B&FF to jedna z imprez, które ostatnio mocno wpisały się w bydgoski kalendarz wydarzeń muzycznych. Niestety, organizator postawił na nową formułę - każdy koncert miał się odbyć w innym miejscu.
- W sali APK przy Wyższej Szkole Gospodarki nie było wielu osób, dzień później w Villi Secesja przyszli ludzie, którzy nie zauważali muzyki. Dopiero w Lizard Kingu można było zauważyć prawdziwych fanów - mówi jeden z naszych Czytelników, znawca bluesa.
Festiwal rozpoczął się w czwartek koncertem dwóch formacji : Yellow Cab i Index Blues. Pierwszy zespół to muzct zafascynowani Robertem Johnsonem, Muddy Watersem, czy Williamem Clarke. Ich koncert udowodnił, że prawdziwy blues, ten z korzeni, żyje i ma się dobrze. To samo udowodnił Index Blues, grupa, którą tworzą muzycy z Bydgoszczy, między innymi Piotr Kałdowski, który do kilkudziesięciu lat trzyma bluesową pozycję. Index zagrali swoje kawałki i covery i udowodnili, że Bydgoszcz bluesem stoi. Od lat.
W Villa Secesja zagrali muzycy, którzy istnieją w świecie muzyki akustycznej - Jędrzej Kubiak i Zydeco Flow. Jędrzej jest jednym z najlepszych w kraju, może i w Europie, muzyków, którzy grają na gitarach rezofonicznych - metalowych gitarach akustycznych, oryginalnych w dźwięku, niezwykłych. A zydeco? Zydeco to blues z Luizjany, naturalna konsekwencja kreolskiego cajun. W wykonaniu polskich muzyków, to przedziwna, atrakcyjna efemeryda. Zydeco F.low to zespół z Grudziądza, nie zapominający o korzeniach i używający akordeonu - najważniejszego, charakterystycznego instrumentu.
W sobotę w Lizard Kingu odbył się finał festiwalu.
- Źle się czuliśmy, bo wróciliśmy z koncertów w Austrii i byliśmy zmęczeni, a organizatorzy zmienili czas występu, ale dobrze oceniam całość. Podobał mi się występ Karoliny Cygonek. To doskonała wokalistka, jedna z najlepszych obecnie na scenie, pretendująca do czołówki bluesa w Polsce - mówi Michał Kielak, harmonijkarz Kasy Chorych (otrzymali Fryderyka), bydgoszczanin.
Kasa Chorych jest w najlepszej od lat osiemdziesiątych, czyli śmierci Ryśka Skiby Skibińskiego, formie.
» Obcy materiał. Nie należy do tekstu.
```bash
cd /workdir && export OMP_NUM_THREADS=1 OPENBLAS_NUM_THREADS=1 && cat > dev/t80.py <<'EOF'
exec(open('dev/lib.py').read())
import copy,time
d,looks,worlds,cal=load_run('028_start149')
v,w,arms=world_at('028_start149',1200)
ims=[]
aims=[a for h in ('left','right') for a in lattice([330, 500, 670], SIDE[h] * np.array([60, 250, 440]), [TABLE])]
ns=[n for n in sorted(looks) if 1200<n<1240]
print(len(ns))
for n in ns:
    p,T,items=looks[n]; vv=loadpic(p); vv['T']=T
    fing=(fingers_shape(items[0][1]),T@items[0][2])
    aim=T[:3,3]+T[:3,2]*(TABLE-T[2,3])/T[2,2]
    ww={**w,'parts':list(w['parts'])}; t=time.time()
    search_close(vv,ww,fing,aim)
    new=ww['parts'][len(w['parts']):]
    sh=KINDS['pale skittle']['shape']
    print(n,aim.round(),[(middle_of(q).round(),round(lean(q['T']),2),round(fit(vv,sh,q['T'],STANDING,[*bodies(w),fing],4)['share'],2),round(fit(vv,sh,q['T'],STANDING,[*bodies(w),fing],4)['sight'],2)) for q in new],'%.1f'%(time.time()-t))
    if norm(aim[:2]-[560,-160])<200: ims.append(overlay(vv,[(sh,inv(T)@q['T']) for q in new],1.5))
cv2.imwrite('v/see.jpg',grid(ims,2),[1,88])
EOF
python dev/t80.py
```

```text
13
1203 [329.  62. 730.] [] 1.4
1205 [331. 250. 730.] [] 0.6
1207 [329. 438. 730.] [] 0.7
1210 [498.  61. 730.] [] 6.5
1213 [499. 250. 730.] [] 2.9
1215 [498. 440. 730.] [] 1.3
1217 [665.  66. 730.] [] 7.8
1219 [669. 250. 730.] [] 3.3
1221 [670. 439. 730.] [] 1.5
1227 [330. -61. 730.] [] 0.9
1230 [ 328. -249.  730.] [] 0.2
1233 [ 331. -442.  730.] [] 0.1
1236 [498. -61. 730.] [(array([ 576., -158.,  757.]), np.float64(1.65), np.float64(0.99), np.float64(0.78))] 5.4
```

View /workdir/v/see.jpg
Pomimo zmęczenia zagrali porywający koncert. Poprzedzał go właśnie występ Karoliny Cygonek z zespołem.
Karolina dobrze ocenia koncert w Bydgoszczy, ale ma zastrzeżenia do jego organizacji.
- Dwie godziny opóźnienia to porażka. Paradoksalnie w pewnym momencie mieliśmy za mało czasu na próbę dźwięku. Mimo to wszystko naprawiła publiczność. Byłam zadowolona z reakcji ludzi - tłumaczy Karolina.
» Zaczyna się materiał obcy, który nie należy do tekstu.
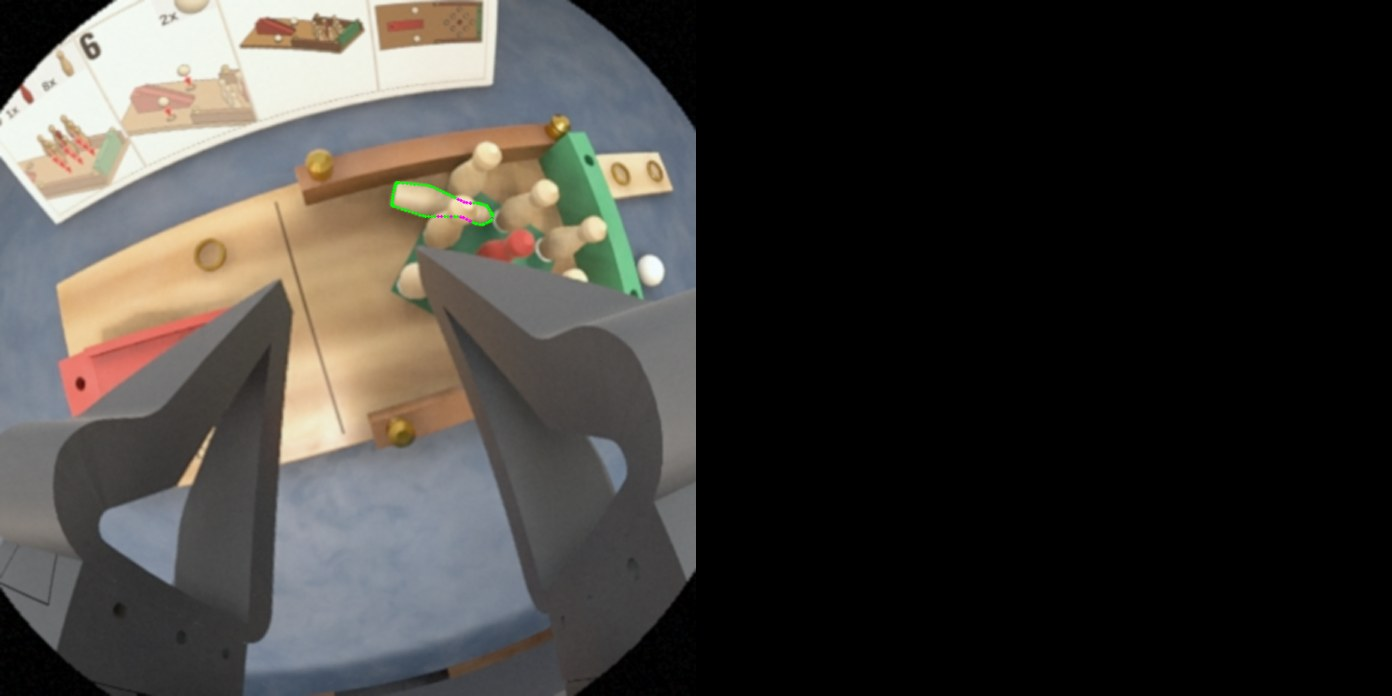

Zdaniem Zdzisława Pająka, dziennikarza radia PiK, eksperta i mentora rock-bluesowego zespołów z regionu, najlepszym dniem festiwalu był właśnie ostatni koncert.
- Nikt w końcu nie patrzył na to, cco jest na stole, wróciła prawdziwa bluesowa atmosfera. Kasa Chorych i Karolina Cygonek pokazali, że muzyka broni się sama - mówi Zdzisław Pająk.